Roald Few avait échappé de peu à la mort, il ne s’en était fallu que d’un millimètre, d’un dixième de seconde et, surtout, d’une miraculeuse hallucination. Mais il pleurait la disparition tragique de l’un de ses fils et il pensait ne pas avoir gagné au change. Plusieurs de ses amis avaient connu un sort identique et il restait sans nouvelles de quelques autres. Une chapelle ardente se dressait dans les quartiers d’hiver. Sylvan bon Damfels fut la première victime des combats à y être transportée. Plus d’une centaine d’autres dépouilles le rejoignirent. Ainsi, Sylvan réalisait dans la mort ce que la vie lui avait obstinément refusé, l’existence pacifiée d’un habitant du Faubourg.
Les uns après les autres, les Hipparions qui maraudaient encore furent traqués et anéantis. Ils étaient nombreux à se presser à l’orée de la forêt. Les armes du Hiérarque ne firent aucun quartier.
Le calme revenu, le dernier soldat de retour au spatioport, Rigo Yrarier quitta enfin l’hôtel et se dirigea vers les portes monumentales. Au spatioport, non loin de soldats qui enterraient leurs camarades, il surprit le Chérubin qui organisait les préparatifs du départ.
— Vous nous quittez ? Si tôt ?
Le Chérubin prit un air goguenard.
— Notre Seigneur et Maître s’est réveillé à temps pour apprendre ce qui s’était passé pendant son long sommeil et le sort réservé à son équipe de savants. Je suppose qu’il s’imagine qu’un destin aussi peu reluisant risque de l’atteindre s’il reste un jour de plus.

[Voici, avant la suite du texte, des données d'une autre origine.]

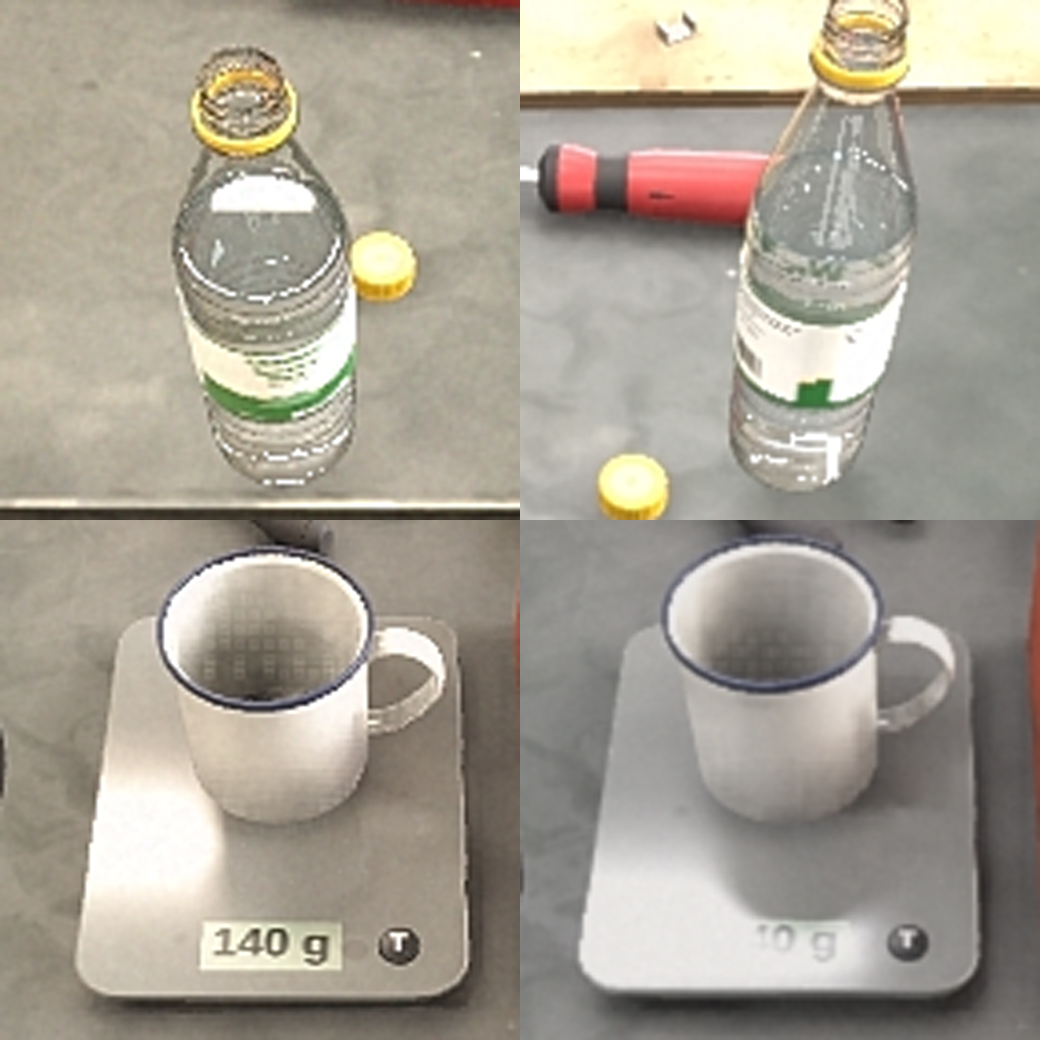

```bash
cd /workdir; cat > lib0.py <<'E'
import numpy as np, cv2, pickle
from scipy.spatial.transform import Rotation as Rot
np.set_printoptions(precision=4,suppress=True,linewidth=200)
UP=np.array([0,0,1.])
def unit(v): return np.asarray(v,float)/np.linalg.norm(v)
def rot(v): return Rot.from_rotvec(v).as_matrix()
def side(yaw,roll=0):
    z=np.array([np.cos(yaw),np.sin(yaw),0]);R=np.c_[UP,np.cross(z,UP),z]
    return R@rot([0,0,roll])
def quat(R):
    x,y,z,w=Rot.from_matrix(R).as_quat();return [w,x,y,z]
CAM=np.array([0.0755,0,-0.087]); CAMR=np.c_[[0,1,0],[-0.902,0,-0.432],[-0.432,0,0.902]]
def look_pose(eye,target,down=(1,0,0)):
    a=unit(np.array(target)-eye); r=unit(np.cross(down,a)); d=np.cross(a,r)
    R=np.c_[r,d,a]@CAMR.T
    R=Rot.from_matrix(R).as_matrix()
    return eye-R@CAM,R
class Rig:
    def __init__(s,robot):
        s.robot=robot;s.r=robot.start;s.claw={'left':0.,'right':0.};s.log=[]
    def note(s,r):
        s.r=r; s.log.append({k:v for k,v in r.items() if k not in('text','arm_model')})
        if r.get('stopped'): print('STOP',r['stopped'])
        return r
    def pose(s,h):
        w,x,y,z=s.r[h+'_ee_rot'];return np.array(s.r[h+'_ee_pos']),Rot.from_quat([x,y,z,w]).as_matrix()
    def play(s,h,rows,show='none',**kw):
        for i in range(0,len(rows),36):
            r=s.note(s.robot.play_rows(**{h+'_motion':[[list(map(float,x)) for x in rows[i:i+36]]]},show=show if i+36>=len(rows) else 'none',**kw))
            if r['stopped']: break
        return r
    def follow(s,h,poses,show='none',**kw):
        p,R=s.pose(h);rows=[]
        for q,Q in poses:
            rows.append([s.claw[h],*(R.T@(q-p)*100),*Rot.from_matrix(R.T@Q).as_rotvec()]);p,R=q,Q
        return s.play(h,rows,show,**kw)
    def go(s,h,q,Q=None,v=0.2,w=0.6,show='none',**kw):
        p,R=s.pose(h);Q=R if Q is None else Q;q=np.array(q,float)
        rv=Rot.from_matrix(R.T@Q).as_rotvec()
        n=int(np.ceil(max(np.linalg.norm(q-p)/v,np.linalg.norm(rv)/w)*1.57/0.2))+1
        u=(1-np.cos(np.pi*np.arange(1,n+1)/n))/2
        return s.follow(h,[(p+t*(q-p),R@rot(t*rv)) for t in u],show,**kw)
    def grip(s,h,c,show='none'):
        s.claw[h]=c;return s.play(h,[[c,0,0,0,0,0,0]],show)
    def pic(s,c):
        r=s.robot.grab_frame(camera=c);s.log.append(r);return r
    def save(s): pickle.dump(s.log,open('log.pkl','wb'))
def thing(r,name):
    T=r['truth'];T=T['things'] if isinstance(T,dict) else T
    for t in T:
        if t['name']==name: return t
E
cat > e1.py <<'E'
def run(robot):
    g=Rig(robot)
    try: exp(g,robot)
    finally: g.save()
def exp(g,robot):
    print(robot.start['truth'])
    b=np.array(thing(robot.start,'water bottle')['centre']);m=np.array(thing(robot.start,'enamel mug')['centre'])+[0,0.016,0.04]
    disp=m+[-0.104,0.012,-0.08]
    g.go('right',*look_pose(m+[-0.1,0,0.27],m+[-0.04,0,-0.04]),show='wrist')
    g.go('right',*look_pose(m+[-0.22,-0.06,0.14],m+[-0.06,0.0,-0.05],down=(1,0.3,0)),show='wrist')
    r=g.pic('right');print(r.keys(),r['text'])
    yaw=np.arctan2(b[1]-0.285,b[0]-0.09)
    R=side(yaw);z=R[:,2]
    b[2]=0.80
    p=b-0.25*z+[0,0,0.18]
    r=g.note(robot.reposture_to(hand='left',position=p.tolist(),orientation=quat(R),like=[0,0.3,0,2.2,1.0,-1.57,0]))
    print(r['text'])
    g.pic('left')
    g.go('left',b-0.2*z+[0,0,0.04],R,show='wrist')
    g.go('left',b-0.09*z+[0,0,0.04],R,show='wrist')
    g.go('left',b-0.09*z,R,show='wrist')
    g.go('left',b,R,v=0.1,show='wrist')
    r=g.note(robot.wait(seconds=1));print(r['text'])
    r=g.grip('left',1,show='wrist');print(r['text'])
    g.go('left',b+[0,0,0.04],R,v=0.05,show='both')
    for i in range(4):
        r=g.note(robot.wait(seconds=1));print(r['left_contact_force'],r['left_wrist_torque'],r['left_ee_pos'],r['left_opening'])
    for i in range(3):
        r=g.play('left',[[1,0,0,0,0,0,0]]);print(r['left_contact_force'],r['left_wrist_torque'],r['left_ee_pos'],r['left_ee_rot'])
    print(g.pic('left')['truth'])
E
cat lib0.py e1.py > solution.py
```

Donc, nous partons.
Rigo parvint enfin au Faubourg où il s’enquit du sort de Marjorie. Quelqu’un l’avait-il aperçue ? On l’envoya là où tous ceux qui recherchaient un parent ou un ami disparu se rendaient, à la chapelle ardente. Marjorie l’y avait en effet précédé. Elle veillait le corps de Sylvan.
— Rowena m’a demandé de bien vouloir m’occuper des funérailles de son fils. Elle souhaite respecter les traditions du clan. Sylvan sera enterré dans les ruines de Klive.